What makes Glassford’s combination of institutional and social history approaches so effective is that she is consistently able to balance the macro and micro events. Of particular interest is her emphasis on the CRCS’s change from a largely male-dominated and elite organisation to one with a significant number of middle class women and, later, grassroots leaders. The CRCS was able to deftly steer a path that attracted widespread support because of its spin on “traditionally ‘feminine’ activities” like knitting that allowed women to participate in war work while still extending the domestic space, and appealing to the conservative views of a woman’s “place” in society (p. 122). Of even greater significance was the CRCS’s Information Bureau which provided updates to families on wounded and missing soldiers during the First World War and was referred to by Mary Macleod Moore as the “Mothering Bureau” (p. 122). Such widely varied activities at both a local and international level contributed to the “many and varied meanings” that gave the CRCS a broad appeal (p. 127).

Despite the CRCS’s successes during the First World War, the interwar years led to “mission drift” as the organisation struggled to find a place for itself in peacetime society. A move into public health work emphasising, among numerous other things, the prevention of disease, health care education, and healthy bodies led to financial difficulties when the Great Depression hit and fundraising activities came up dry. Assistance for veterans and general relief measures kept the society afloat, but volunteers nonetheless deserted in droves and the interwar years proved that no voluntary organisation, “no matter how prestigious or widely supported, could provide comprehensive services in the fields of public health or social welfare” (p. 160). Glassford’s emphasis on the constant tension between public and private and the creeping influence of big government over time is a recurring theme, and she does an excellent job of highlighting both the CRCS’s triumphs and struggles amidst those changes.    

It must be said that at the back of this reviewer’s mind, and I am sure many others’ when they began reading this book, was whether Glassford would address the event (unfortunately) most remembered by Canadians in the past several decades: the “Tainted Blood Scandal” of the 1980s, which led to thousands of Canadians contracting HIV and Hepatitis C, and blood transfusion services being (voluntarily) removed as one of the CRCS’s activities. Although Glassford’s account stops at 1970, to her credit she does address the scandal briefly in her conclusion, and acknowledges the mistakes that were made. This frankness is important, and also helps the book to remain a strong and honest account of the CRCS’s successes, trials, and tribulations, rather than letting it edge into hagiographical territory. Although I wish the book had extended beyond 1970, she has nonetheless left the door open for future historians to trace the difficulties the CRCS experienced during the Tainted Blood Scandal and its subsequent activities in the early twenty-first century.

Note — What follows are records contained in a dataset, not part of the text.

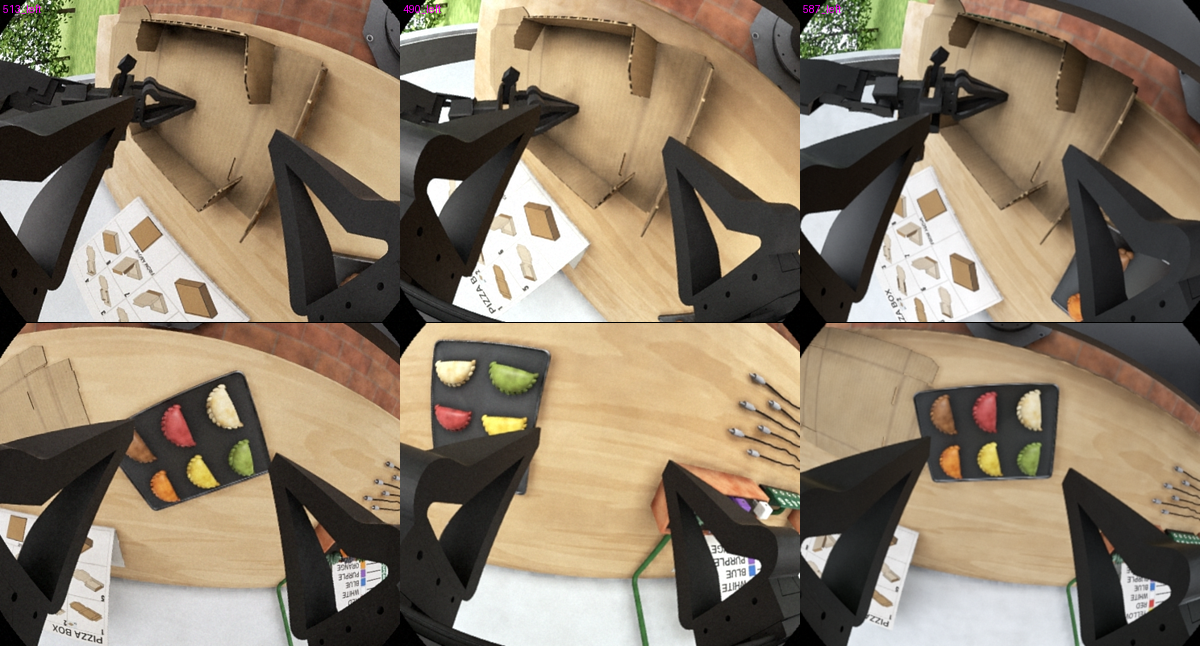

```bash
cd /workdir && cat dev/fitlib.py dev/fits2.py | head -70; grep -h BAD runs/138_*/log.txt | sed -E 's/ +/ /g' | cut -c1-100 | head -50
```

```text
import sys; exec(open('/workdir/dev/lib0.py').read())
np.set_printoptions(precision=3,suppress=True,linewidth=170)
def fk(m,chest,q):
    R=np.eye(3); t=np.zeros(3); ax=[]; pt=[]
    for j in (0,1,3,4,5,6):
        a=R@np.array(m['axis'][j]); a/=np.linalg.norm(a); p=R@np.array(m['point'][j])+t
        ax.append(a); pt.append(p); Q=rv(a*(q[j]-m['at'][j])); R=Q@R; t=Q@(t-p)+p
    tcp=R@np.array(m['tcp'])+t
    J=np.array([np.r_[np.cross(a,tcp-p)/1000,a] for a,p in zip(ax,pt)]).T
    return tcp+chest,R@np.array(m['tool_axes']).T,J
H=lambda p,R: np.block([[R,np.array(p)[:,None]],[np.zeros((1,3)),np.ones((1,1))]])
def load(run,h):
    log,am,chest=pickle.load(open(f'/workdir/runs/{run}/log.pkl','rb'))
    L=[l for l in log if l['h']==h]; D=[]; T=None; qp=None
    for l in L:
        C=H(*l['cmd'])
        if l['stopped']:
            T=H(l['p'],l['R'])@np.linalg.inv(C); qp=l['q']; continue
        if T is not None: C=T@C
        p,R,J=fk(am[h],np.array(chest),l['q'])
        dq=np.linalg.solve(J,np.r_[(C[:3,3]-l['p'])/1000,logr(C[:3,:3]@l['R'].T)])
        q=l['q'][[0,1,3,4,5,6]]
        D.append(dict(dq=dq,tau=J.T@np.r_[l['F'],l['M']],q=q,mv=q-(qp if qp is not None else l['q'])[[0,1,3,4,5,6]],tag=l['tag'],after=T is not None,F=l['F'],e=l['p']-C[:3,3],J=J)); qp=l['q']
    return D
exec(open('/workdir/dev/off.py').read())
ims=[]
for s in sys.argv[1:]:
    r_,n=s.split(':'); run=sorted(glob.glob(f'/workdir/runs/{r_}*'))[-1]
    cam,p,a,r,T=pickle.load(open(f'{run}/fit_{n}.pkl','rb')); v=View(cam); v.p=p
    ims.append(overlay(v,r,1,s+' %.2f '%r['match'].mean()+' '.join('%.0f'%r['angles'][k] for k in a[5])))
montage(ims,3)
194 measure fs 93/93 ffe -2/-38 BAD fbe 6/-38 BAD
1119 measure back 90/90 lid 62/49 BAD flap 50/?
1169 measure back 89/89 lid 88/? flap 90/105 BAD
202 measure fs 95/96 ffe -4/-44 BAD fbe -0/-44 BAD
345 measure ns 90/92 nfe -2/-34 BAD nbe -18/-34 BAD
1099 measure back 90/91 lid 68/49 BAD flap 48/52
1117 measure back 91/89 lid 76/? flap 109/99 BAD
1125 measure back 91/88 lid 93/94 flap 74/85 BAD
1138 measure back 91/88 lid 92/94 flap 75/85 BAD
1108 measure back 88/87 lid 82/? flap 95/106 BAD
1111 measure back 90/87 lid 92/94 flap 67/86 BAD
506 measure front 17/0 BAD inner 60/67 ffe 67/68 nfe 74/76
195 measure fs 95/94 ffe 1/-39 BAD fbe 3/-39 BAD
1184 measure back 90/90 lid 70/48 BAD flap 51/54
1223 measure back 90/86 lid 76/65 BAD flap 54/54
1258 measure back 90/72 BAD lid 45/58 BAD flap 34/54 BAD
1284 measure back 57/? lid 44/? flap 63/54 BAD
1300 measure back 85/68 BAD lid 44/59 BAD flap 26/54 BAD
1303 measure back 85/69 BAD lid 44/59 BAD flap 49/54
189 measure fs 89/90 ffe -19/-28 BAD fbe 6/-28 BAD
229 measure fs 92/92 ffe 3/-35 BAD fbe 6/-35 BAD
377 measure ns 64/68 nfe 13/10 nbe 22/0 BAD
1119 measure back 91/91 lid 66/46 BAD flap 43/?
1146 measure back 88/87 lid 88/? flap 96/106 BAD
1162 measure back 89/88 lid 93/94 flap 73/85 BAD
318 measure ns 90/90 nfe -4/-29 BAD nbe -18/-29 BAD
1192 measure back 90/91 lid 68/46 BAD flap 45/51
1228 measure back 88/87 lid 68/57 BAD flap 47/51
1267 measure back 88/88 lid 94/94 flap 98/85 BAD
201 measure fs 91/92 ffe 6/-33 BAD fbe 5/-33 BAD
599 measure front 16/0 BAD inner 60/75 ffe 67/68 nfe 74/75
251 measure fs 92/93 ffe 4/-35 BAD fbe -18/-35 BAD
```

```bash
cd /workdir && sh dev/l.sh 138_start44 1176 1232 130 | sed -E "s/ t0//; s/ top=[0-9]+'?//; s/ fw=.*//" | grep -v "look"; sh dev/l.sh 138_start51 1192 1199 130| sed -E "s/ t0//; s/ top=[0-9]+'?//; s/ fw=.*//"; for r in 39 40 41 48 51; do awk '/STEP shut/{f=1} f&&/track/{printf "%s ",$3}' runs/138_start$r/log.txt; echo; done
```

Mobilizing Mercy is an engaging and well-written account of the CRCS’s history, and, given that McKenzie Porter’s 1960 CRCS-approved (and mainly anecdotal) monograph To All Men: The Story of the Canadian Red Cross has been the standard work on the organisation since its publication over sixty years ago, Glassford’s book is timely and needed.[1] She has provided a new and refreshing addition to the CRCS’s history using a wide range of sources, and has managed a multitude of themes and issues with verve. Given the ubiquity of the Red Cross and how important the CRCS has been to Canadian society, it behooves those interested in humanitarian aid in Canada, and those studying the growth of the big state, among other things, to read this book. Lastly, Mobilizing Mercy will of course be of particular use to other (international) historians studying national Red Cross/Crescent/Crystal branches around the world. I learned a lot from this book, and as Glassford convincingly demonstrates, the history of the CRCS to a large degree mirrors that of Canada itself.


[1] McKenzie Porter, To All Men: The Story of the Canadian Red Cross (Toronto: McClelland & Stewart, 1960).